However, particular focus has been on improving techniques for breast imaging and one distinctly novel idea is to highlight microcalcifications within tissues.
Micropure – This highlights those microcalcific foci as a ‘twinkling’ focus on a dark blue background (the latter can be altered to personal taste). This is the first time that an ultrasound device has been developed to help the operator confidently visualise microcalcifications, which previously would have been deemed too difficult with just conventional US. This could be particularly helpful with biopsy, where traditional methods would necessitate stereotactic sampling. The latter would require 10–20 core biopsies whereas, with the help of US guidance, this could be reduced, although its efficacy remains to be proven. Fig. 1 illustrates how the microcalcific foci in the 12 o’clock position of the right breast, seen mammographically, is more clearly seen with the MicroPure application.
Elastography – The technique has been shown to distinguish benign from malignant breast lesions successfully. It is a method to quantify ‘manual palpation’ ultrasonically: the stiffer a lesion, the more likely it is malignant. Much of the published work has concentrated on providing colour maps of the area of stiffness of a lesion and surrounding tissues. Toshiba has added this capability to the Aplio, but provides an extra dimension by allowing time elasticity graphs to be plotted over a region of interest in the compression or relaxation cycles. By quantifying elasticity it removes the subjectivity of colour maps and some recent pilot studies (as yet unpublished) have suggested that the ratio of the adjacent normal fatty breast tissue to the lesion can be an indicator of malignancy when the ratio is at least 10. However, there are exceptions to the rule, particularly if a malignant lesion is necrotic or in cysts, which can also show stiffness. Fig. 2 displays the elastograph map and graph of a breast carcinoma.

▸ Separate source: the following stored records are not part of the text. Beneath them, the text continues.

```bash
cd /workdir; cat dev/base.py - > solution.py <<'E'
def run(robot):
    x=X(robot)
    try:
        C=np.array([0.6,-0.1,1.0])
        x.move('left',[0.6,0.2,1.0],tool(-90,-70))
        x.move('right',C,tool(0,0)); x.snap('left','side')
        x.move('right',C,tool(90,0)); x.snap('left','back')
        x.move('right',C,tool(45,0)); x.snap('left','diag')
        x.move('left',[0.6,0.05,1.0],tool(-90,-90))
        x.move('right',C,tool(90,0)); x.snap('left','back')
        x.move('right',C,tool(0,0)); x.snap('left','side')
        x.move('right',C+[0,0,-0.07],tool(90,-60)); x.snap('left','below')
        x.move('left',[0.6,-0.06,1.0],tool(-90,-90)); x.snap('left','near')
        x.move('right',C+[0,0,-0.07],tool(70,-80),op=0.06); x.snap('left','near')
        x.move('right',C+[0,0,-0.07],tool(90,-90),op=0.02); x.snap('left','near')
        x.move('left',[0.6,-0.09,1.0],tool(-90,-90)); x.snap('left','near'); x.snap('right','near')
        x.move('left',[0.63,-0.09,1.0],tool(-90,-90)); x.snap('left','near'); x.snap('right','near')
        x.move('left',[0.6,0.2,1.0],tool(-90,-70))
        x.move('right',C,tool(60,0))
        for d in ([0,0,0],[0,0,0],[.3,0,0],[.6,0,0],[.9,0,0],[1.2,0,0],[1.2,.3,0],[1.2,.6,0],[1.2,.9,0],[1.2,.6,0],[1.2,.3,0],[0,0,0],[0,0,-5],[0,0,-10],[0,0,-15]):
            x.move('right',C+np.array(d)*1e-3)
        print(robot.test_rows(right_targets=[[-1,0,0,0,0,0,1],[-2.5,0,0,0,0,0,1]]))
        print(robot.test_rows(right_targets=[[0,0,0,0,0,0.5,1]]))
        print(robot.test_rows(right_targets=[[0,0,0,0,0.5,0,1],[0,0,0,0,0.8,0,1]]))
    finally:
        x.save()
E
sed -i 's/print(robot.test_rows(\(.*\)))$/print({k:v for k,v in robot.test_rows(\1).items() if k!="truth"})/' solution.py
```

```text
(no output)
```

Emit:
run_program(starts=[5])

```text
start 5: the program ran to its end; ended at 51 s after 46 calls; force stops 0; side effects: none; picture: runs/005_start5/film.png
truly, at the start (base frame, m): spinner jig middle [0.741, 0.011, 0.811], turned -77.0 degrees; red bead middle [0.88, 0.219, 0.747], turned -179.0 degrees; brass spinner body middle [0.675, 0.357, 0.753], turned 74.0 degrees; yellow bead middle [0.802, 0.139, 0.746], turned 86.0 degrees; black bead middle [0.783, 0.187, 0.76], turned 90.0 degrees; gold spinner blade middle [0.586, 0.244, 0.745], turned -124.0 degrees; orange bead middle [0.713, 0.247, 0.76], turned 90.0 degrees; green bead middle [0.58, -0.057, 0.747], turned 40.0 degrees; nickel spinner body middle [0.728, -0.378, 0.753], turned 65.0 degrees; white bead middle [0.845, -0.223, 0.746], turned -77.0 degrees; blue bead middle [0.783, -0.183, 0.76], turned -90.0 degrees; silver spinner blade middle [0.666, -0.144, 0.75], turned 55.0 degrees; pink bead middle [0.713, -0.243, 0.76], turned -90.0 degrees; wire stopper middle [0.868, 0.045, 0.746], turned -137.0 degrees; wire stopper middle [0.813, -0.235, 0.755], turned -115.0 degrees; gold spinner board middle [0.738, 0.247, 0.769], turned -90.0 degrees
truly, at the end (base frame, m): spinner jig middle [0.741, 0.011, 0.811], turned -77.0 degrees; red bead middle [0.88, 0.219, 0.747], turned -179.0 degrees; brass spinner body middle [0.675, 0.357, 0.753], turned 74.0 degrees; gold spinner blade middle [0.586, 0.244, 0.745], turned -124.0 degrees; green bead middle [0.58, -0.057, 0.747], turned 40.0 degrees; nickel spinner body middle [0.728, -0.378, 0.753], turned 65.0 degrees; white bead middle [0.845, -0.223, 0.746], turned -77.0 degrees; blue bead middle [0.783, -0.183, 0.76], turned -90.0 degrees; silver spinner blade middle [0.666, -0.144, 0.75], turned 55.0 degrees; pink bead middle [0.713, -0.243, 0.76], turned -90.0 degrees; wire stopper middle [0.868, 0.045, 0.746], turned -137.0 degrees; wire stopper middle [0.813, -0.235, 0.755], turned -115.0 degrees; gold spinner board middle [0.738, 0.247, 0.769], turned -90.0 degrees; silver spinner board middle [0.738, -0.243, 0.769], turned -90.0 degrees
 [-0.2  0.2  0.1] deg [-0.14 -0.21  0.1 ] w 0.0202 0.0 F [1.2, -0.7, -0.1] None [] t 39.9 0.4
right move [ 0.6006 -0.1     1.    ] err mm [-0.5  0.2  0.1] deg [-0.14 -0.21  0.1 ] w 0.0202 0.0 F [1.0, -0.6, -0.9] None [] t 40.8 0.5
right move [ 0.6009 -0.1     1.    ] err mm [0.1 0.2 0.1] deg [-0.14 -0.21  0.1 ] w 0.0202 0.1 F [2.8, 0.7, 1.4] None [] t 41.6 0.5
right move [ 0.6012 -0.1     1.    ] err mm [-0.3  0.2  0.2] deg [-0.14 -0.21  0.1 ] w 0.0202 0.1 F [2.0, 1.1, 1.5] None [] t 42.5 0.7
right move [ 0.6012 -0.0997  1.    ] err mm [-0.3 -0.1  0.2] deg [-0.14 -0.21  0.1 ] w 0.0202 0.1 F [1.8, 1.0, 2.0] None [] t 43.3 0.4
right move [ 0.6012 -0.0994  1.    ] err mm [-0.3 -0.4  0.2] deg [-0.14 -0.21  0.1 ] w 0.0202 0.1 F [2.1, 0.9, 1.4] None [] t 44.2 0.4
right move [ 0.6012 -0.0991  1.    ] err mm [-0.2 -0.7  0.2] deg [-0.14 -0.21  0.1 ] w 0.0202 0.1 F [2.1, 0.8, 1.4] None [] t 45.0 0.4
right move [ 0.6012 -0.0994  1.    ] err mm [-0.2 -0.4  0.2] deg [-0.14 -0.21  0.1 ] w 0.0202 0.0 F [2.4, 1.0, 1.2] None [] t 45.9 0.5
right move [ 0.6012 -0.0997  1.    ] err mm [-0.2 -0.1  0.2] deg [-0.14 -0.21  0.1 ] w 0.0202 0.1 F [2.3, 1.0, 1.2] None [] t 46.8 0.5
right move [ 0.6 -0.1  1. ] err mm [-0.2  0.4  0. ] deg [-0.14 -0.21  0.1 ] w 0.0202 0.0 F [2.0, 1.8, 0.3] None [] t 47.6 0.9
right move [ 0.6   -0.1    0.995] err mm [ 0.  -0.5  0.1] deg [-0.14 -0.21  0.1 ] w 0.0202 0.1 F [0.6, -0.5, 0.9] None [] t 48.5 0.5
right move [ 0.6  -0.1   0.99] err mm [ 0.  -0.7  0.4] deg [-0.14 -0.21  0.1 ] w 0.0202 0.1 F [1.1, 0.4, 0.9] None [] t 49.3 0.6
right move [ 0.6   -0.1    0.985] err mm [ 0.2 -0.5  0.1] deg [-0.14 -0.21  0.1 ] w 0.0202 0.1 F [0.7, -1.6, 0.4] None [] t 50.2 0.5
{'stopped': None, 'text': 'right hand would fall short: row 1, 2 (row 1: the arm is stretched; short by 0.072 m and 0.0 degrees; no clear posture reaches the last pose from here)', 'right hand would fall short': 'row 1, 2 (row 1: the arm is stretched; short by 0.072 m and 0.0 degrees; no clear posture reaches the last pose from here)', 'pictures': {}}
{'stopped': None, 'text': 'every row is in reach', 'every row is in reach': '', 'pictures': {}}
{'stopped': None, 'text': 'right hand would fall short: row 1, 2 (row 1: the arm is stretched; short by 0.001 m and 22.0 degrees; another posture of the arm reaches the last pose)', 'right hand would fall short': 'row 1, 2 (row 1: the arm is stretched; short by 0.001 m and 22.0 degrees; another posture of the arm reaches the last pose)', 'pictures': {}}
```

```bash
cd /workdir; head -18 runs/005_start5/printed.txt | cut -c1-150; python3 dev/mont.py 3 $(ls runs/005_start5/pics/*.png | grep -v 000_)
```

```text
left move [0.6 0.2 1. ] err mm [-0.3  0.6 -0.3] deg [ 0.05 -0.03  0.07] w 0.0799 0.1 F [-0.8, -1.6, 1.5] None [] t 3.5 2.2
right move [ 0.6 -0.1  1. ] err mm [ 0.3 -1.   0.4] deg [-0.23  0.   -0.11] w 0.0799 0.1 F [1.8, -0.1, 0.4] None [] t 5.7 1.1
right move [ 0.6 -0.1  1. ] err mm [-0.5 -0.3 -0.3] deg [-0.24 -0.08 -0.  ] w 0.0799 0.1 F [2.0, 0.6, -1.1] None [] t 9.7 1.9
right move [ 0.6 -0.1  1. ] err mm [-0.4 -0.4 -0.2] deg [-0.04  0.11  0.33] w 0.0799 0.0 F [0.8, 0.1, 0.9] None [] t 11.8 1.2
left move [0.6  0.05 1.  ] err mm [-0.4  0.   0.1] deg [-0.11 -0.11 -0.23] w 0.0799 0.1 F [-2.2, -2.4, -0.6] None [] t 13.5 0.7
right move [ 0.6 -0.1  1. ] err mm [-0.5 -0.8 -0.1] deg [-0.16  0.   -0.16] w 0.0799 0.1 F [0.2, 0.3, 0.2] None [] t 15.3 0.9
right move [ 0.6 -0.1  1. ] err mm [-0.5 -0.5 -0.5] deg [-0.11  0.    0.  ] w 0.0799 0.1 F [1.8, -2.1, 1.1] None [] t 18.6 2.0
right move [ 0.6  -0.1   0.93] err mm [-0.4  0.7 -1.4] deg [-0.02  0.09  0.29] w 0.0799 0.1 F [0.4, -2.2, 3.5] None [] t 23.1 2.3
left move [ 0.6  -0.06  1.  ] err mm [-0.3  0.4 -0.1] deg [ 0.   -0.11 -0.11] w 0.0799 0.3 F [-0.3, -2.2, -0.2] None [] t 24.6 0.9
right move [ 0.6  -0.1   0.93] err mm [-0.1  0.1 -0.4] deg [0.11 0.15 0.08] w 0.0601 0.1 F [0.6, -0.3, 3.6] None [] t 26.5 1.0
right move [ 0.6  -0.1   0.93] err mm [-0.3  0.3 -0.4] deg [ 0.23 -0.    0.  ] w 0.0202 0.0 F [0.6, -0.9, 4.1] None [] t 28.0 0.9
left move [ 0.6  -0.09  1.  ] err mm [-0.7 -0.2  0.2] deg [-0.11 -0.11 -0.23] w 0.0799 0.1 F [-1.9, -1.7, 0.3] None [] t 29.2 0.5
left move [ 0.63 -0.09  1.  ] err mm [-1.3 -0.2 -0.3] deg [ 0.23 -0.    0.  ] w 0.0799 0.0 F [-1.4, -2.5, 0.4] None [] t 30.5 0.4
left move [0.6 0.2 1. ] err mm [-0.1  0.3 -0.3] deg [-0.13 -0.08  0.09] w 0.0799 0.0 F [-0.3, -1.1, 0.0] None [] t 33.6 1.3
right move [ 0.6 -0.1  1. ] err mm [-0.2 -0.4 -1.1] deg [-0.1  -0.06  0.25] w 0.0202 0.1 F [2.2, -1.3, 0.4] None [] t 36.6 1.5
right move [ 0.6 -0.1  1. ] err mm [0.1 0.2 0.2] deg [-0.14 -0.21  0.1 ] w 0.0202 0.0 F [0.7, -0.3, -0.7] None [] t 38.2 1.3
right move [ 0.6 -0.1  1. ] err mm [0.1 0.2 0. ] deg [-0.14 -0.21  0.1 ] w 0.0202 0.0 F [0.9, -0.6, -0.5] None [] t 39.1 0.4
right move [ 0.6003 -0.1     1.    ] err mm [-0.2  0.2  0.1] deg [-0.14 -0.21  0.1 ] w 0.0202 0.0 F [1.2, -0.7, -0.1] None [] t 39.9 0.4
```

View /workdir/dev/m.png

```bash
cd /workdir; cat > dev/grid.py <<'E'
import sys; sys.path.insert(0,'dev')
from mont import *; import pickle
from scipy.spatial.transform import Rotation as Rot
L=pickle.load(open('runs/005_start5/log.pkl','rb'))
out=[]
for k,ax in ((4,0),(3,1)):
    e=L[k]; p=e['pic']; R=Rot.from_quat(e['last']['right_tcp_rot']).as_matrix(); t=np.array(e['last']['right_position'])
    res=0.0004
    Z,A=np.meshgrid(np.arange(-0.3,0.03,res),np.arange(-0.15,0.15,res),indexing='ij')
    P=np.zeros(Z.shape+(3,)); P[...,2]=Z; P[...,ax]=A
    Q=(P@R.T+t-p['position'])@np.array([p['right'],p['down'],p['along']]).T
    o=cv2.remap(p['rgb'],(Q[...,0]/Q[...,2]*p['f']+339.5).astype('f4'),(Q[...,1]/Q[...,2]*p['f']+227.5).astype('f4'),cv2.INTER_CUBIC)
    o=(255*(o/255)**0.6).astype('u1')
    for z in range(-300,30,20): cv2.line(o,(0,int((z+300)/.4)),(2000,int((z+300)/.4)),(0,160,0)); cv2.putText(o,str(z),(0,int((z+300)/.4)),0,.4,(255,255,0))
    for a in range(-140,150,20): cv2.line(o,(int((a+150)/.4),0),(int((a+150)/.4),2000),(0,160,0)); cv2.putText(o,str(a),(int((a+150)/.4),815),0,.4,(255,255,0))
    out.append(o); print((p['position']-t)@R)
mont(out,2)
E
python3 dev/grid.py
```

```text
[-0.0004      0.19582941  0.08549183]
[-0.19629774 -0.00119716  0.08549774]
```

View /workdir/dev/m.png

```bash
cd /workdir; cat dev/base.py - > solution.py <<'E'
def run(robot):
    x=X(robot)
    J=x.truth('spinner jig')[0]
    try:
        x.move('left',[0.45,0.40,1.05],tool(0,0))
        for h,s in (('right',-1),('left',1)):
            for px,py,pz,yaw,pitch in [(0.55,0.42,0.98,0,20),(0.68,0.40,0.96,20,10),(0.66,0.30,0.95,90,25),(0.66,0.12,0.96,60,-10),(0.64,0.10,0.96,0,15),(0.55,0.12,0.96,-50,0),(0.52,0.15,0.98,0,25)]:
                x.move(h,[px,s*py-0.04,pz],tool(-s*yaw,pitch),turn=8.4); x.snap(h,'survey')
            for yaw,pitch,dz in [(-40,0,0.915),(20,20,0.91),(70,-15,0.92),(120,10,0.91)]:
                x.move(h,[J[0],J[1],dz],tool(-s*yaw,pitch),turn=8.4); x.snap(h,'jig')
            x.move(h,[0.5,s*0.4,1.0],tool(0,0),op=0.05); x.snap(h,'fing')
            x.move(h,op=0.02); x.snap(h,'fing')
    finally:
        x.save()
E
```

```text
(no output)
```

Volume imaging – Another area of US development has been the ability to generate 3-D volumetric images with high frequency probes. Particularly successful in obstetrics, this has yet to find its clinical application in general imaging. However, it has become apparent that the coronal plane reformatted images of breast cancers provides an appreciation of the retraction of a lesion and perhaps gives a better estimation of the true size and extent of the mass. Further trials are needed to assess whether this really does provide a better representation of tumour size. Fig. 3 shows the extent of a carcinoma with the ‘finger like’ projections closely resembling those seen on the MRI images. 3-D elastography techniques have also been suggested to be helpful in assessing breast mass lesions.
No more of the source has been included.